Sam squinted across the room to see Anna raise her empty glass to the bartender. He scowled. 
“She’s inebriated. They all are! These times are steeped in sin. This must be my punishment,” he said, hanging his shaggy head. 
Hope almost felt sorry for him. “You’ll have to get over passing judgment. Not your place, you know.”
“Can they even hear us?” 
“Sometimes, but not with their ears. We have to open their eyes, their hearts. Make them see what holds weight. I’m Hope, by the way. Looks like I’ll be showing you the ropes.” She heaved a sigh. A woman’s work was truly never done. 
Sam looked Hope up and down. Everything about her‒her cropped hair, the flimsy dress that exposed her arms and legs, her world-weariness, shouted: “sinner.” As inexperienced as he was, he knew a harlot when he saw one.
“And just how is it you know so much, pray tell?” he sniffed. 
Hope looked at him like he’d grown a third eye. “God, but you’re a rube. Where did you say you were from?”
“Danford, Massachusetts,” he replied as if it was someplace that mattered.
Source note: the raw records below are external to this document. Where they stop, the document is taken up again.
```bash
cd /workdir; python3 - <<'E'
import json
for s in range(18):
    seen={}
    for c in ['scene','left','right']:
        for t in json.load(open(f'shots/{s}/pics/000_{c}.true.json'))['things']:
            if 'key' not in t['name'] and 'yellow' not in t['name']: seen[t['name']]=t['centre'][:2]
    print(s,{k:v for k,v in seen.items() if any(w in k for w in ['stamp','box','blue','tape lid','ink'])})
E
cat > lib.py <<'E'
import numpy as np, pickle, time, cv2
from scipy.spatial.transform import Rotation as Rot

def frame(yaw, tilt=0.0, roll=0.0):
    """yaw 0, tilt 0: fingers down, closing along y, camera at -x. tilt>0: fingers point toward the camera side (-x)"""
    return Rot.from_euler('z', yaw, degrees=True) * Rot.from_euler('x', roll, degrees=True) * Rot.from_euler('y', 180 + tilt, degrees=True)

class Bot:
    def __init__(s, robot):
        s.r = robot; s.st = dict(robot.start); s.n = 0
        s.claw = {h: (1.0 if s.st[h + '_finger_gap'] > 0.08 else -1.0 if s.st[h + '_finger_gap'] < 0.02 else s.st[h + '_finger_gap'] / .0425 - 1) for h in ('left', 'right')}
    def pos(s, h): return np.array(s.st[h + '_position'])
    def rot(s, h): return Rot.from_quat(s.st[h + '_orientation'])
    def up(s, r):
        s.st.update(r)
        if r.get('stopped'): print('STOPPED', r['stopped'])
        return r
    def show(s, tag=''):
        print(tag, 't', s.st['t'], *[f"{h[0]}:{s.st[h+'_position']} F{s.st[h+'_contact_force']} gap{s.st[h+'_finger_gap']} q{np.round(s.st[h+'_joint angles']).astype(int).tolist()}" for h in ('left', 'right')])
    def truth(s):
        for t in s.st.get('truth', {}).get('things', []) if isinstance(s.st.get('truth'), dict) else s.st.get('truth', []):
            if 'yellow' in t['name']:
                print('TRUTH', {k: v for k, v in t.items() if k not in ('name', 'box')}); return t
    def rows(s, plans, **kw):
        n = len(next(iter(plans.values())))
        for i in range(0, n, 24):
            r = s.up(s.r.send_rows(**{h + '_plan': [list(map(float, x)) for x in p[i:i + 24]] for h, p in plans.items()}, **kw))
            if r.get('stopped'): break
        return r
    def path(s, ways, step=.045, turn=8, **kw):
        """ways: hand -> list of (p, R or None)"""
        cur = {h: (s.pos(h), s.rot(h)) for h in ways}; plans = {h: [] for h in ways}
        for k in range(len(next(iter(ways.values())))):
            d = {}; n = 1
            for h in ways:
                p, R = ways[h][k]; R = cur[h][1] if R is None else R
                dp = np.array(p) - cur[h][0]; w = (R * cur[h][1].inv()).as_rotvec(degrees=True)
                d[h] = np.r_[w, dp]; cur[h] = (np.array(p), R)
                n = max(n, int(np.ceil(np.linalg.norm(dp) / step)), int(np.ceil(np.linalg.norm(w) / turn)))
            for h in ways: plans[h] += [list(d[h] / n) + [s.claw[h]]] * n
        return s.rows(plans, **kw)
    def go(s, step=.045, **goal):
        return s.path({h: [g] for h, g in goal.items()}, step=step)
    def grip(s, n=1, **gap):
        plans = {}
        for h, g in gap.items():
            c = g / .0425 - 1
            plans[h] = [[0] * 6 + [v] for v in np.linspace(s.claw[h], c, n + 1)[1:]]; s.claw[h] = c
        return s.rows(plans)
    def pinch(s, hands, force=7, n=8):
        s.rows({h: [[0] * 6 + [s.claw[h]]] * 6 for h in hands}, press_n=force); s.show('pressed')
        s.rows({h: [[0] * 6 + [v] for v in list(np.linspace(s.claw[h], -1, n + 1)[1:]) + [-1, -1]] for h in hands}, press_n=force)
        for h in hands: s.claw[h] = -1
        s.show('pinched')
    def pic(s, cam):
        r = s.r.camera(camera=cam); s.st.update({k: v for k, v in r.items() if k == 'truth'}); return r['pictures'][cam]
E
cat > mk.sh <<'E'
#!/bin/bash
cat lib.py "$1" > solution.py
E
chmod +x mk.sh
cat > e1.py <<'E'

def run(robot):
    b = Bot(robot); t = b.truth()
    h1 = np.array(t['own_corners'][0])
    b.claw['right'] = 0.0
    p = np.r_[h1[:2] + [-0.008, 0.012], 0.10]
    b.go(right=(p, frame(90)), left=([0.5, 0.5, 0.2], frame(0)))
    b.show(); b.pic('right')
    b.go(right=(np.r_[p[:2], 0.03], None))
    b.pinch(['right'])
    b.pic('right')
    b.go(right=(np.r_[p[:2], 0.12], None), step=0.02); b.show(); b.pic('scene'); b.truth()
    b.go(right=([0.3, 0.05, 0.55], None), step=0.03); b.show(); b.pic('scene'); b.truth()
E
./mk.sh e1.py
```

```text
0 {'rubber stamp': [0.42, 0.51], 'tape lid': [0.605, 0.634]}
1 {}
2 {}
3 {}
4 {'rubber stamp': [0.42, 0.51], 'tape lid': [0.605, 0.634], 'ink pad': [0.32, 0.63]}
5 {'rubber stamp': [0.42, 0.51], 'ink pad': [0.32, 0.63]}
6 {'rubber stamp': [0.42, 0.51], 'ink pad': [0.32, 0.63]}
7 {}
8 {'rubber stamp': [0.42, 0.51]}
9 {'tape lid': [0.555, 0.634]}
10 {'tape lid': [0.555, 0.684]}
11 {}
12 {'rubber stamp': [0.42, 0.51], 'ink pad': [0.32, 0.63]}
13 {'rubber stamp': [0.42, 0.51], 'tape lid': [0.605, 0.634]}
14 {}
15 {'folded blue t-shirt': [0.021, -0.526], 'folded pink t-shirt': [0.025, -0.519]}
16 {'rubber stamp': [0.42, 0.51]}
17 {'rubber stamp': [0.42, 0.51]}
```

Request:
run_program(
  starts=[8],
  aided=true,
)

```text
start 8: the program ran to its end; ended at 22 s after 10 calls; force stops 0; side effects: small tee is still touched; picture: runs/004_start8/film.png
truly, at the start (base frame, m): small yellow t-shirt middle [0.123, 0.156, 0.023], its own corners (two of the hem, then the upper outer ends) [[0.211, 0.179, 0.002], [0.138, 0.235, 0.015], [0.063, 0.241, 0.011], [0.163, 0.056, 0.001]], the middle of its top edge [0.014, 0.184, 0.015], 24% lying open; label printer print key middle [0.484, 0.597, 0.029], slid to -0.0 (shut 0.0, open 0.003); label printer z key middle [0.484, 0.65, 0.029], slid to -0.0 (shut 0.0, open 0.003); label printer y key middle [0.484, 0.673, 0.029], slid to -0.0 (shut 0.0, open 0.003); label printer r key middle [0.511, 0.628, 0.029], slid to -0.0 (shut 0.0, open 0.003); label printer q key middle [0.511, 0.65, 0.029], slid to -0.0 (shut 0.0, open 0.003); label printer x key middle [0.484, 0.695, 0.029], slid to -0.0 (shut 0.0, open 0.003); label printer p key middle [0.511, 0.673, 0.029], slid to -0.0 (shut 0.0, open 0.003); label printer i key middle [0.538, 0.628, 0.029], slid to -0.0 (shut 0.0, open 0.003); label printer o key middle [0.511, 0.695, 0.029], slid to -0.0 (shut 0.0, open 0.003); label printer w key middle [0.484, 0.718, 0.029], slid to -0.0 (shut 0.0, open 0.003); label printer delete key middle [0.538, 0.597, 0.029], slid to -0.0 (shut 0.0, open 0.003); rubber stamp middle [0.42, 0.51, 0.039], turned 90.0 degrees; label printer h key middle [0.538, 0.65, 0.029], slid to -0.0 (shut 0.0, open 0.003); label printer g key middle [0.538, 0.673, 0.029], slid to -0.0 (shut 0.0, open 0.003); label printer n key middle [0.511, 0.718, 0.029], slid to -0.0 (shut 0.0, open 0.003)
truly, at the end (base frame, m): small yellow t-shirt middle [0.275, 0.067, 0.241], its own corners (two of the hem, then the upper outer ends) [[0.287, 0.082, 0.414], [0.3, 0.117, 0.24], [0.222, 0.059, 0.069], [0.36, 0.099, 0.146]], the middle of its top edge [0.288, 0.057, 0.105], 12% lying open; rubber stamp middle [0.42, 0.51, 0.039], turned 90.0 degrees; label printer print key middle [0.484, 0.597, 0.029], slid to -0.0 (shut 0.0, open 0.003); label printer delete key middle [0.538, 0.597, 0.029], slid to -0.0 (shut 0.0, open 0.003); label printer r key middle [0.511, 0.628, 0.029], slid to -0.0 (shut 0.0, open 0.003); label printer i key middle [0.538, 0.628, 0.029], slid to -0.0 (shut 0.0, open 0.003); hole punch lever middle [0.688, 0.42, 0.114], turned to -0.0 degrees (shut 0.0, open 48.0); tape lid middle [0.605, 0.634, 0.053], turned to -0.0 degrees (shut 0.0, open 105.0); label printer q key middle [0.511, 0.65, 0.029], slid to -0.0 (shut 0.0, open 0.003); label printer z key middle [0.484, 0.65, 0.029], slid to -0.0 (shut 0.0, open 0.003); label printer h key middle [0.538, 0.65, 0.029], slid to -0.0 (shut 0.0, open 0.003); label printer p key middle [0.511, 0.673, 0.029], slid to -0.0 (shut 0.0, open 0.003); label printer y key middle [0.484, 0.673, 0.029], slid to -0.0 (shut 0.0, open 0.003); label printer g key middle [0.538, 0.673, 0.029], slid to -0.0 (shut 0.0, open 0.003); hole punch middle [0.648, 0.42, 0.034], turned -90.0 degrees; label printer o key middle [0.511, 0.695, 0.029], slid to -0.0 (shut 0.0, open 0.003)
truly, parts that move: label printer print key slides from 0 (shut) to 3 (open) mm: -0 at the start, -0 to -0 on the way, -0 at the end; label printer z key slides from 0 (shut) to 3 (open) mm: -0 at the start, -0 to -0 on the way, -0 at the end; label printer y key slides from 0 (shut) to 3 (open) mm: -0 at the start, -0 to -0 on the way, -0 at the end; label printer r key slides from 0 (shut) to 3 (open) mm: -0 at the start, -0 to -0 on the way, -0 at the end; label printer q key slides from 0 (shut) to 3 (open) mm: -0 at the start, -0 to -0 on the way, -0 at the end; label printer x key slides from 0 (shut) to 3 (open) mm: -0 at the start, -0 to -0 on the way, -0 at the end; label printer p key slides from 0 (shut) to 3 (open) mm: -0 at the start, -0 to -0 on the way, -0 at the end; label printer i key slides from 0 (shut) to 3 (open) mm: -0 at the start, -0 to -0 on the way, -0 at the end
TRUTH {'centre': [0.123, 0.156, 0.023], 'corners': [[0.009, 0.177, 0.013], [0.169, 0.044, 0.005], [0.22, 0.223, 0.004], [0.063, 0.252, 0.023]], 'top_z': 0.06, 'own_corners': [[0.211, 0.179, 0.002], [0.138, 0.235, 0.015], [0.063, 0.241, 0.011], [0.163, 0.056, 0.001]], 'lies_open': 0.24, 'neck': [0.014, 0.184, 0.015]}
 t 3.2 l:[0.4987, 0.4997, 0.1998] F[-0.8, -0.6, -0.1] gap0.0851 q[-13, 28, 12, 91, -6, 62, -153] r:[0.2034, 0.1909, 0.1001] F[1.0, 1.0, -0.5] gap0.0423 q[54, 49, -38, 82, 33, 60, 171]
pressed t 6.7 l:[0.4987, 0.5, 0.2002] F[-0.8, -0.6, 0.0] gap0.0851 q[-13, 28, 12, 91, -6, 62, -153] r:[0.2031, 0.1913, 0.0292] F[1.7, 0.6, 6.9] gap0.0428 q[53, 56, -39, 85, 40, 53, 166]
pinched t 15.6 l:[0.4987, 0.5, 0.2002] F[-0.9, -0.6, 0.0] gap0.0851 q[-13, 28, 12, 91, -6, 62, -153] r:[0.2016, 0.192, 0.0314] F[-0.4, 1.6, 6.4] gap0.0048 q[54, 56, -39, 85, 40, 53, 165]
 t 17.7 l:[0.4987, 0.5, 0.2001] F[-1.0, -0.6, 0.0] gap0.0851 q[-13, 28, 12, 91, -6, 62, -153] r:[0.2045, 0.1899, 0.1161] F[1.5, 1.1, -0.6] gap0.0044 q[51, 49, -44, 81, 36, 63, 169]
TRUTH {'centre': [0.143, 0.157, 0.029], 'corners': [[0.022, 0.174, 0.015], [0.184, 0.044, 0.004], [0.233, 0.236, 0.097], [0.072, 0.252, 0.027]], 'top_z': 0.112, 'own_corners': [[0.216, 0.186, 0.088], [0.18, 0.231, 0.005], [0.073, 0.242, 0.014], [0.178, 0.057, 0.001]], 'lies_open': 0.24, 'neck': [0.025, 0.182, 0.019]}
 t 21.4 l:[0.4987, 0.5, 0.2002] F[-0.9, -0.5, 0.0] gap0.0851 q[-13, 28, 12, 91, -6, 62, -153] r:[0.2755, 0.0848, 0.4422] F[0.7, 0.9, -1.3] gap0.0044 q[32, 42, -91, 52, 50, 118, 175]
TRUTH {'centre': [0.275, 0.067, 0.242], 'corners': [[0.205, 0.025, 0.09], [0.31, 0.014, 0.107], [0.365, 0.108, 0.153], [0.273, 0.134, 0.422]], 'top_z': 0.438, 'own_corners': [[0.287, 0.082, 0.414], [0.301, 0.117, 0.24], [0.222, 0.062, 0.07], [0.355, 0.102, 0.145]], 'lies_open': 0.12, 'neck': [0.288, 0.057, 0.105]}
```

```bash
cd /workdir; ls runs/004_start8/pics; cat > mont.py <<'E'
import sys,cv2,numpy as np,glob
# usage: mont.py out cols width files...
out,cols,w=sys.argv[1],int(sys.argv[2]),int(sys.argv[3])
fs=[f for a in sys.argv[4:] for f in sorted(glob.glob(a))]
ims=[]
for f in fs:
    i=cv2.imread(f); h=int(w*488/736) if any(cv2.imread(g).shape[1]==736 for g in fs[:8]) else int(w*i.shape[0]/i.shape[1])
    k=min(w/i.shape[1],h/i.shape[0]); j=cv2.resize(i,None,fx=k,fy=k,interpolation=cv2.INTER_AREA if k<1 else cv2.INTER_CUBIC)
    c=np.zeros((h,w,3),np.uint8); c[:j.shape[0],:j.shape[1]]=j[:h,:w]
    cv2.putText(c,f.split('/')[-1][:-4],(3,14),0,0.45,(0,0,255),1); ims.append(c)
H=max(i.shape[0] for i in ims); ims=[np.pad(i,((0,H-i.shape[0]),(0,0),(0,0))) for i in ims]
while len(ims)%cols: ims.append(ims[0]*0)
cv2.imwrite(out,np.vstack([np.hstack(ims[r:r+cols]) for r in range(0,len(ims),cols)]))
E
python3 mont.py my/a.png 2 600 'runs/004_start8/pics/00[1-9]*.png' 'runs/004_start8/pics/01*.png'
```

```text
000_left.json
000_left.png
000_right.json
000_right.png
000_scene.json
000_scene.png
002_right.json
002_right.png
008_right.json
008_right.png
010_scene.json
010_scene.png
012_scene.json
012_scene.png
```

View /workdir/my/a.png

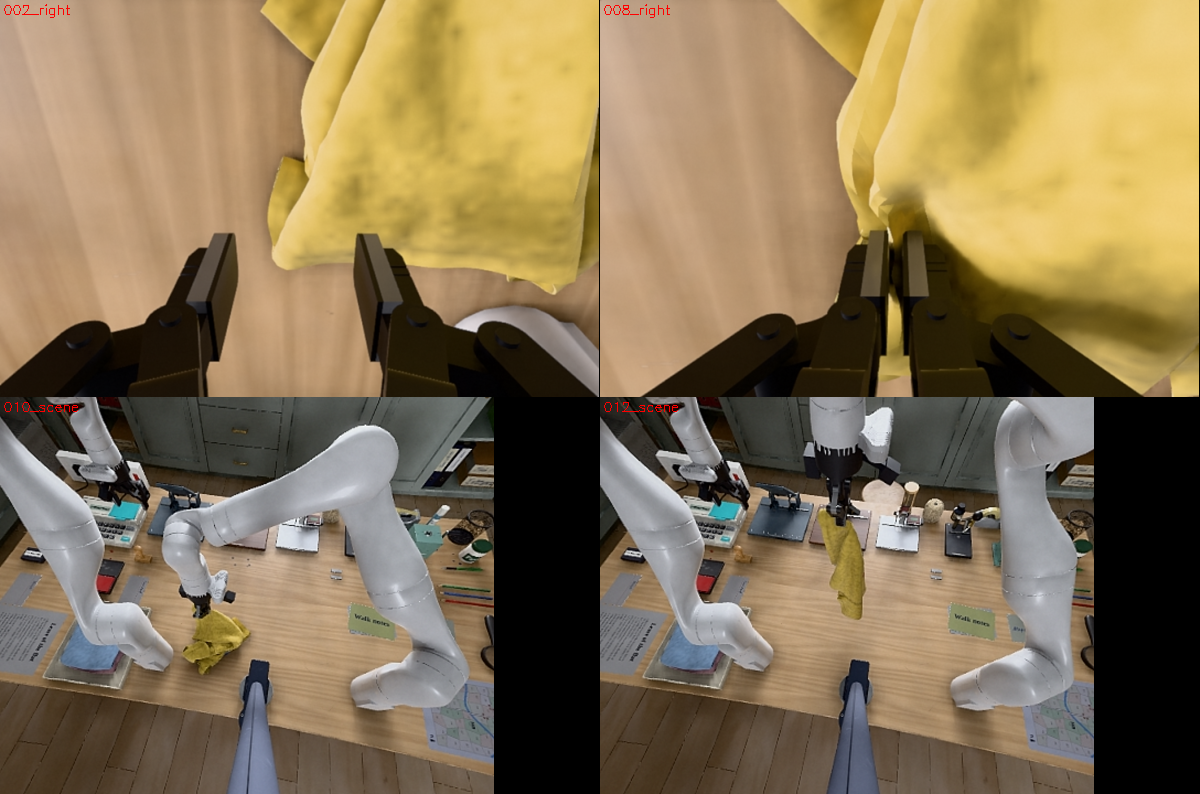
“Never heard of it.” She sniffed and tossed her shawl higher up on her shoulder. “Well, never you mind about my business. Men and boys like you paid big money for my time.” It dawned on her that Sam had no idea what she was talking about. He’d surely been a virgin when that widow-maker stove in his head, likely only rarely acquainted with his right hand, sin that it was and all. His blue eyes, wide in his snubbed-nosed, ruddy face, were tracking every pretty girl in sight, but the tracks all led back to Anna.
Hope watched him out of the corner of her eye. Is he lying to me or is he really in the dark about her? She only had bits and pieces of Anna’s story. Had she caught him in a lie or the true bliss of ignorance?
“It was you with her in Boston, am I right? Then again outside that juke joint?” 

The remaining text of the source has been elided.